“Seseorang pernah berkata, hidup itu singkat. Awalnya aku tak setuju, sebab lebih dari seperempat abad telah kulewati dengan segala pencapaian luar biasa dan akan terus begitu sampai tahun-tahun mendatang. Awalnya aku menganggapnya sok bijak, tapi kini aku harus mengamini petuahnya. Dia benar, hidup itu singkat. Kebahagian, kekayaan, kesuksesan, ketenaran, kepedihan, semuanya singkat. Tak ada yang benar-benar bertahan dalam keabadian. Begitupun dengan kejahatan.
“Selama masih ada manusia yang menggunakan hati nuraninya untuk menjalani hidup, kurasa kebenaran masih bisa berkuasa. Dan aku bersyukur karena semesta mempertemukanku denganmu di sisa hidupku. Lewat sepasang matamu, Tuhan menjawab segala keraguan dan ketakutanku tentang kematian Dusan. Juga kematianku suatu hari nanti.
“Aku kira, dunia akan selamanya bungkam, membiarkan kami hilang ditelan peradaban. Aku kira, tak akan ada satu pun yang memperjuangkan kisah kami. Hingga akhirnya, kau hadir dengan serentetan tanya yang tak pernah terbesit dalam benakku. Kau hadir dengan pemikiran kiritis dan kecurigaan yang begitu besar. Bahkan kau sadar dengan rasa takut yang kusembunyikan hanya dengan melihat gesturku yang samar. Merci.
“Sebagai tanda terima kasihku, aku akan menjawab rasa penasaranmu. Tapi sebelumnya, izinkan aku memberi saran, jangan melangkah sendirian jika ingin menang. Sebab ‘dia’ yang datang ke apartemen Dusan malam itu lebih berbahaya dari yang kau kira. Dia manipulatif. Hitam diubahnya jadi putih. Benar diubahnya jadi salah. Korban diubahnya jadi tersangka. Cinta dipermainkannya, dan semua itu dia lakukan tanpa kita sadari.
“Dengan jumawanya ia menyebut dirinya sebagai Seigneur dan menghalalkan segala cara untuk menguasai dunia. Tidak, aku tidak berlebihan. Aku bicara yang seujujurnya, Corin. Ambisinya benar-benar untuk menguasai dunia dengan menjadikan kami sebagai tumbal.
“Pun malam itu. Aku tak sadar telah dijadikan pion caturnya. Setiap langkahku, bahkan tutur kataku berada dalam kendalinya.

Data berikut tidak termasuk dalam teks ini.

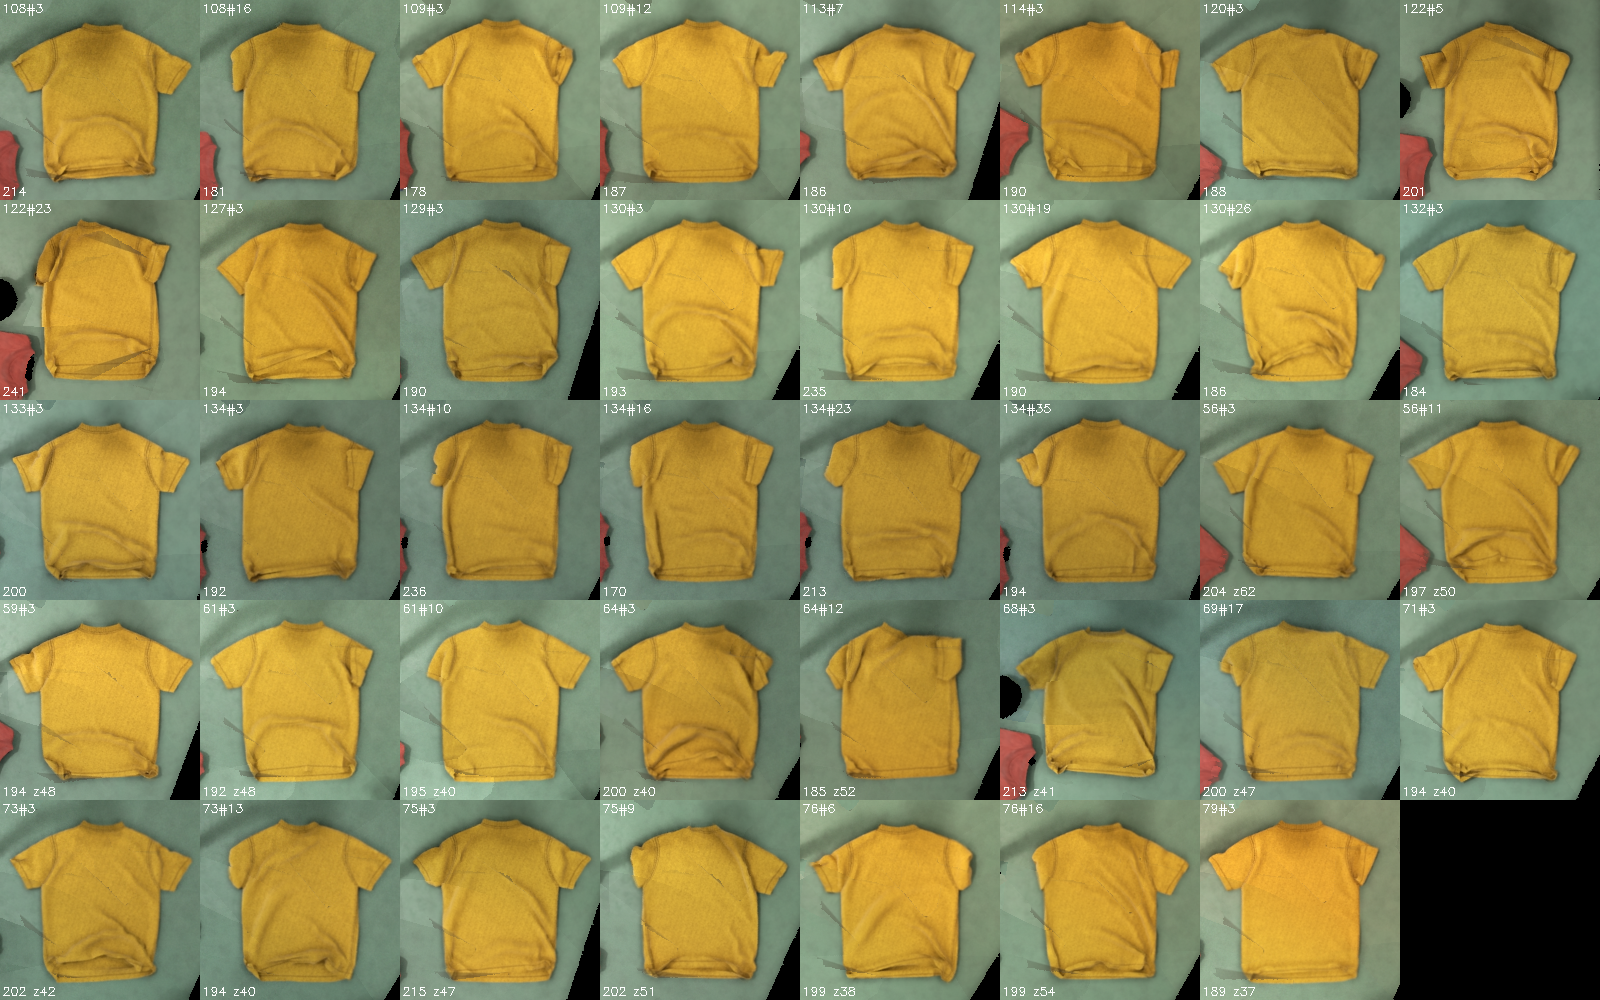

Kebebasanku dalam berpendapat direnggutnya dan dogma-dogma sesat dijejalkannya nyaris setiap hari. Aku harus merasakan sesaknya tercekik separuh dosa yang tak kulakukan. Hingga rasanya, menyusul Dusan adalah opsi terbaik untuk terlepas dari belenggunya.
“Ditengah ketakutan demi ketakutan yang menghantuiku siang dan malam, Tuhan mempertemukanku denganmu sesaat setelah menjalani pemeriksaan kedua di kantor polisi. Tatapan penuh kecurigaan yang kau layangkan hari itu menjadi titik balik untukku. Membuatku yakin untuk menyusul ayahku yang berada di tahanan sekaligus menebus dosaku pada Dusan—sosok yang begitu kucinta, tapi harus meregang nyawa akibat kebodohanku.
“Jika mengikuti skenario awal, aku hanya perlu melontarkan alibi yang telah ia rangkai untuk menjawab setiap pertanyaan yang kuterima. Apalagi posisiku diuntungkan dengan kemunculan Felix malam itu. Akan tetapi, kegiighanmu menggugah hatiku. Berita demi berita yang kau tulis mengundang keberanianku, hingga aku memutuskan untuk menyerahkan diri ke polisi dengan harapan kau semakin menaruh minat dan menyelidikinya lebih dalam.
“Dan rencanaku berhasil. Kita benar-benar dipertemukan, tetapi dalam kondisi yang tak memungkinkan. Sebab detik dimana aku menyerahkan diri, aku sedang menggali kuburanku sendiri. Statusku bukan lagi pionnya, melainkan santapan empuk untuknya.
“Meski begitu, aku tak pernah menyesal. Setidaknya dengan mempertaruhkan nyawa, aku telah menebus kesalahanku pada Dusan sekaligus melindungi sahabat karibnya, Felix. Corin, aku benar-benar bersyukur bisa mengenalmu walau hanya sekejap. Dari lubuk hati terdalam, aku ucapkan terima kasih … terima kasih sudi mendengarkan sekelumit kisahku. Terima kasih telah memperjuangkan kebenaran dengan caramu.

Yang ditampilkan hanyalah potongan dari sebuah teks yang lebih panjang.